The thing is you can still stick a CDN in front of your old school servers and just use a 'stale-while-revalidate' header to get exactly the effect described here.
We do this, but if you're redeploying fast enough thre's a change that a user loads a cached old page (or performs a client-side navigation to an old page) and makes a requests for a URL that's no longer served by the origin nor is cached by the CDN.
Yeah, as a salty greybeard i tried to tell our FE tech-lead to just render the proper HTTP Cache-Control headers in the Next.js site we recently built. He tried and then linked me to https://nextjs.org/docs/app/guides/caching and various version of their docs on when you can and cannot set Cache-Control headers (e.g. https://nextjs.org/docs/app/api-reference/config/next-config...) and I got several hours of head-ache before calling it a problem for another day. That site is not high traffic enough to care but this is not the first time that i've gotten the "not the Next.js way" talk and was not happy.
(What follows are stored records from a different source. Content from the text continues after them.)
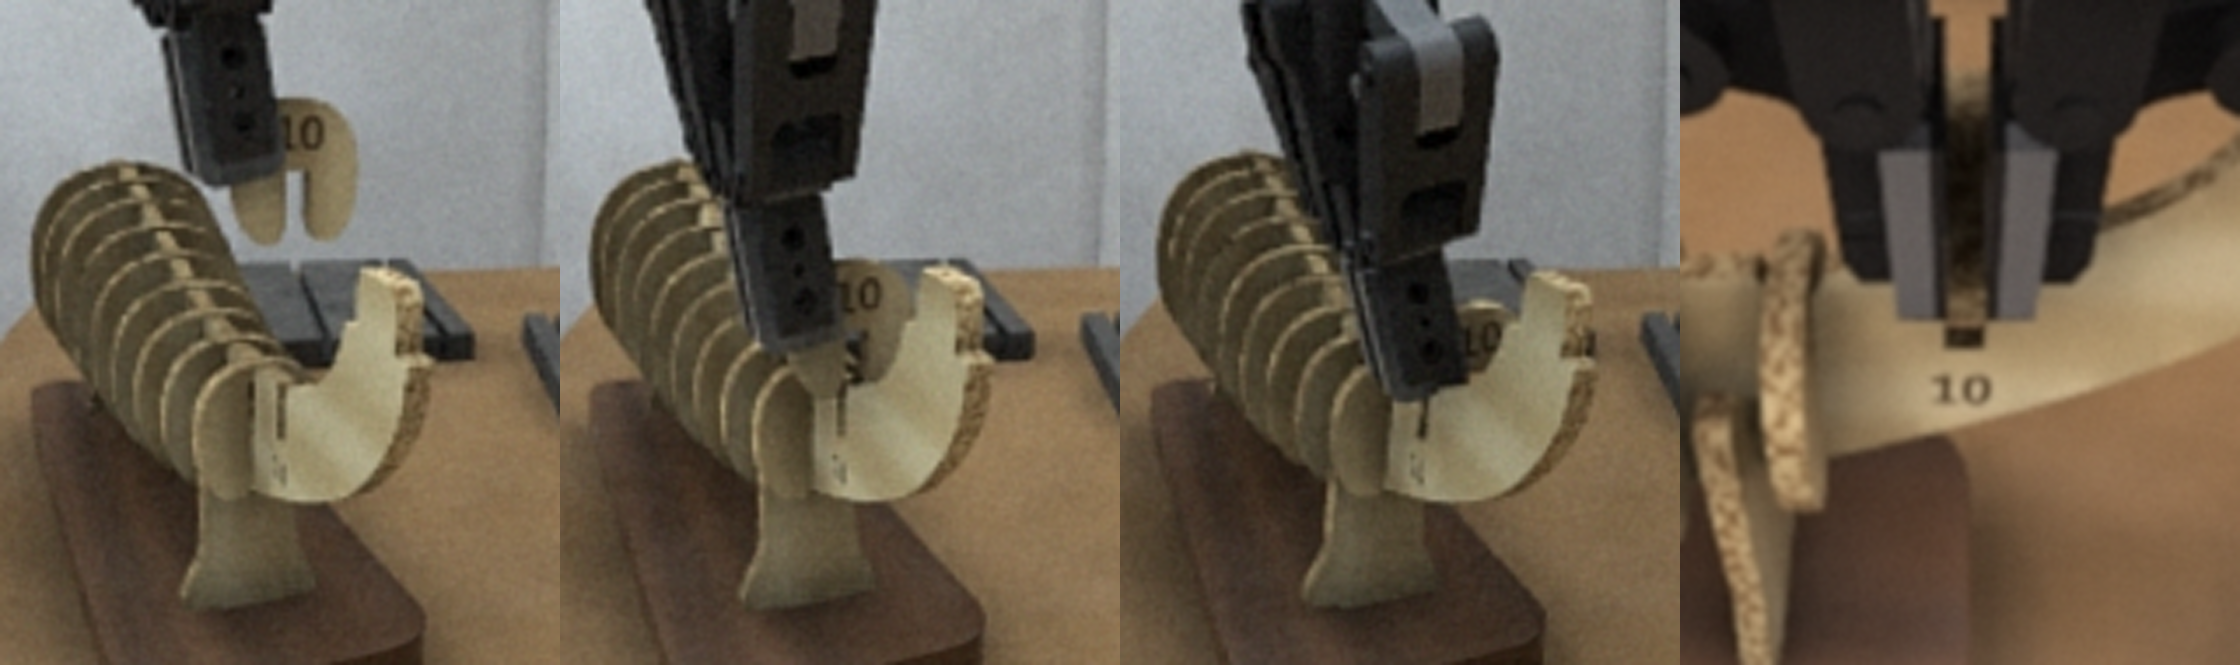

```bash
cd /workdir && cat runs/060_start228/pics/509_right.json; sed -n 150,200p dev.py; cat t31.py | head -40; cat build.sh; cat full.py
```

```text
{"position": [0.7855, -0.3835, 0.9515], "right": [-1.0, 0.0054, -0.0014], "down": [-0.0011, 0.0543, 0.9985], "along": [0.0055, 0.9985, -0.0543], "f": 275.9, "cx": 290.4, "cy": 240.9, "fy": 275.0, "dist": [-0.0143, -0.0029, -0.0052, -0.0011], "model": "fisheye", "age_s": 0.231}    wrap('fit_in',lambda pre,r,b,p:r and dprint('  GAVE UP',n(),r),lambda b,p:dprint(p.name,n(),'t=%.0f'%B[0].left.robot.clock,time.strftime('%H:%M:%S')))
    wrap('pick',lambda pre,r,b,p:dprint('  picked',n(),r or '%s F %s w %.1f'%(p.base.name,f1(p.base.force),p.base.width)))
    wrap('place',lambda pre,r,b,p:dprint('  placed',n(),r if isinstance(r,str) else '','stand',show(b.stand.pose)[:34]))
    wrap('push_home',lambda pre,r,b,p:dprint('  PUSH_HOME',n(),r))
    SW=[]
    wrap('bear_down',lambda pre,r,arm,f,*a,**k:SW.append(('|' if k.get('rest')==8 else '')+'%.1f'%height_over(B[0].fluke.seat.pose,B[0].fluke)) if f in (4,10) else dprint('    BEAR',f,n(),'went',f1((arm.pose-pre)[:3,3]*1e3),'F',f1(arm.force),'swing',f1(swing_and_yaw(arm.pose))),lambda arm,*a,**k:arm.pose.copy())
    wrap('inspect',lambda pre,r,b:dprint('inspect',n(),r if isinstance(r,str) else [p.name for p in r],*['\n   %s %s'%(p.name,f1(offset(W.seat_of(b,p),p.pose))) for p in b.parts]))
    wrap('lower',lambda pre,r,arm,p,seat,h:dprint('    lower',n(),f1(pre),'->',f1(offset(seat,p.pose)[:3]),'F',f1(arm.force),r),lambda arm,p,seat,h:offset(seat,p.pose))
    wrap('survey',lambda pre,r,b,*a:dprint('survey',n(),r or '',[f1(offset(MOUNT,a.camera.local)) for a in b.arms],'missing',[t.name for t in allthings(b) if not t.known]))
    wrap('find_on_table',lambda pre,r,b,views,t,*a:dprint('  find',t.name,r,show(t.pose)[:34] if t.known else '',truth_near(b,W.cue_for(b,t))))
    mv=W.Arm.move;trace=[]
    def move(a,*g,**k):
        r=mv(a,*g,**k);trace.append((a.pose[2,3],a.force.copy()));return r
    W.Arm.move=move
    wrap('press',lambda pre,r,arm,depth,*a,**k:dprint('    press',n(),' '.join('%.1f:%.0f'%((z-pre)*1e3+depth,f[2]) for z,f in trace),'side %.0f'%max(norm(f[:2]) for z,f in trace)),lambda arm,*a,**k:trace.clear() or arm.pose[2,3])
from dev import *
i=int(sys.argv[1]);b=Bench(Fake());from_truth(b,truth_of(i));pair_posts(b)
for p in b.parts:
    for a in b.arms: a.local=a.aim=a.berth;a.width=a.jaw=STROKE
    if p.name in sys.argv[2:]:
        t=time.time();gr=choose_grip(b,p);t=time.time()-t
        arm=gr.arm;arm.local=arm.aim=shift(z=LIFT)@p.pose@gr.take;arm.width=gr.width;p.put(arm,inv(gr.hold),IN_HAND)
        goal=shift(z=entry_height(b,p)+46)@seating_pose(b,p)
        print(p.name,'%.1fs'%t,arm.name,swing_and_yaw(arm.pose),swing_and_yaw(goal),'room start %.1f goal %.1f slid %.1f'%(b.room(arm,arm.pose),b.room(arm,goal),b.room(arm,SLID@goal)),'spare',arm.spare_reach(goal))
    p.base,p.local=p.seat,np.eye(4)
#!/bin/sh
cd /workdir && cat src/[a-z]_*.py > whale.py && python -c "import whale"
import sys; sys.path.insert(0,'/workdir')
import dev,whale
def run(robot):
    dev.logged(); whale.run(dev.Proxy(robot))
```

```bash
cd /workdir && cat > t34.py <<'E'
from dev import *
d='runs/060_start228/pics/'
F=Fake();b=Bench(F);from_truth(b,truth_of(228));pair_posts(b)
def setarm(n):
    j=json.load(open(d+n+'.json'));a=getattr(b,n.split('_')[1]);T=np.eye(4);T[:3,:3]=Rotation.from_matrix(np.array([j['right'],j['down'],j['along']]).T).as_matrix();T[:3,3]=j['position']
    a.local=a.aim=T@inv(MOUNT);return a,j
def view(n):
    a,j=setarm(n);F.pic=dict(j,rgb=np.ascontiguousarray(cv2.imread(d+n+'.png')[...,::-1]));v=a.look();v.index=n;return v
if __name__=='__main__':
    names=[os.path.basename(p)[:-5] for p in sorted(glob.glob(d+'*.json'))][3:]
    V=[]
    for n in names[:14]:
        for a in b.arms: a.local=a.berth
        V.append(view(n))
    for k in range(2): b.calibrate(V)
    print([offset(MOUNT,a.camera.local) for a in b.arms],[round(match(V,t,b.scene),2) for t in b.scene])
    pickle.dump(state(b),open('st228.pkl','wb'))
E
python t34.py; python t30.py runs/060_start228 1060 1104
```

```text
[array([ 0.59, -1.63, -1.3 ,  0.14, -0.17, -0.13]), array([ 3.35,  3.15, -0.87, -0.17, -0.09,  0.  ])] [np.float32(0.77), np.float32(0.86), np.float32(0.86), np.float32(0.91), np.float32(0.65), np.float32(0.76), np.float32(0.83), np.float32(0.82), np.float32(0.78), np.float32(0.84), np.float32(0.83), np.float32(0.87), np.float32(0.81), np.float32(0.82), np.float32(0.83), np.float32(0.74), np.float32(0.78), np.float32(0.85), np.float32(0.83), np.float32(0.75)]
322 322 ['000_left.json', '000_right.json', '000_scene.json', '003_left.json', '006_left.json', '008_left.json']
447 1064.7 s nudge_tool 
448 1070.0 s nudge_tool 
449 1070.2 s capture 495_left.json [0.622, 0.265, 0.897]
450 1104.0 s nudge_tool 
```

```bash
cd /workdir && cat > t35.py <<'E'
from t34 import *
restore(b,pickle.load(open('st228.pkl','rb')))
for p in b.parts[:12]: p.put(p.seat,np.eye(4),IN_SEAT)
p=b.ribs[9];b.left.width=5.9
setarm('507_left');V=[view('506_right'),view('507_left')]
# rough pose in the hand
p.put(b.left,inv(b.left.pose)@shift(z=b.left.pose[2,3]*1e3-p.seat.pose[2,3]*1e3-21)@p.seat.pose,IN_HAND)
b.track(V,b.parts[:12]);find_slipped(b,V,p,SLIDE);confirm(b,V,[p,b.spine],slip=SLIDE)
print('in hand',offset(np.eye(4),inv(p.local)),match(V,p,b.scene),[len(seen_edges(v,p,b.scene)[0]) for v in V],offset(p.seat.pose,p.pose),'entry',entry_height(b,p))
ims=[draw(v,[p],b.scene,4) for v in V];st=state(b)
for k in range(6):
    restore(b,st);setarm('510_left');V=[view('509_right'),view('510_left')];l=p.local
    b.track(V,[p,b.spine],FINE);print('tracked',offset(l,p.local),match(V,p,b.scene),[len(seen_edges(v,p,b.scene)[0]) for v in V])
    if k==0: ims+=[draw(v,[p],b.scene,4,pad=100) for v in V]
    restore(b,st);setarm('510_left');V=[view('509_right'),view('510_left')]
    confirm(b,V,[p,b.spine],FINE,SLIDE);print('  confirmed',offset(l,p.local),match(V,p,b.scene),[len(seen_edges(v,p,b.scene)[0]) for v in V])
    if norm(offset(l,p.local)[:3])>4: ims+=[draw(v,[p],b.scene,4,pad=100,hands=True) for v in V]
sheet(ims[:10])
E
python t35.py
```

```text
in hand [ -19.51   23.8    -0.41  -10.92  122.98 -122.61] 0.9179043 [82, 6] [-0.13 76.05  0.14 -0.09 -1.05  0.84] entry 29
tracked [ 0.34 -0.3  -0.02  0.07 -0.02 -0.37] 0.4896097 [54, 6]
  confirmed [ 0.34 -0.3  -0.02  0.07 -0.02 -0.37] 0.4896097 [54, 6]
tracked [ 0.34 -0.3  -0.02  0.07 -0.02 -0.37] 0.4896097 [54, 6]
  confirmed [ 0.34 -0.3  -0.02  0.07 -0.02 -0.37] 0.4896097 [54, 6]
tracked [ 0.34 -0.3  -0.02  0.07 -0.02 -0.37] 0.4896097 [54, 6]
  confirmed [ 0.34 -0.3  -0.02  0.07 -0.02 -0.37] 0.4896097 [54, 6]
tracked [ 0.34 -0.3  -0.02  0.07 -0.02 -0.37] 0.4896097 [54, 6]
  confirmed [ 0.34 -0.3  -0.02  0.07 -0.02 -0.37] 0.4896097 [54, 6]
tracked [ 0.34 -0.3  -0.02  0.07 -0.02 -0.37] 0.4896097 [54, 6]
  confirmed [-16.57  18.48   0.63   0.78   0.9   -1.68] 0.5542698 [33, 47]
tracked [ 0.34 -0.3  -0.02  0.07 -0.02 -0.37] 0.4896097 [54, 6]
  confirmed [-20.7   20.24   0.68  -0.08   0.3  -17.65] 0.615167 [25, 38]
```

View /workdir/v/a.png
I obviously can be done but clearly is not the intended solution which really bothers me
Well, part of the Vercel game is to lock you in to their platform and extract $$$, but as I recall you can spec out headers in NextJS config?. And possibly on CloudFlare itself via cache rules?
I am self hosting using Docker. Next.js config to change header didn't work for me. I had cache rules in Cloudflare, but Next.js header for page (no-cache) doesn't allow Cloudflare to apply stale-while-revalidate.
Now that I have proper header added by HAProxy, Cloudflare cache rules for stale-while-revalidate works.
If anyone can reach Cloudflare. Please let us forcefully use stale-while-revalidate even when upstream server tells otherwise.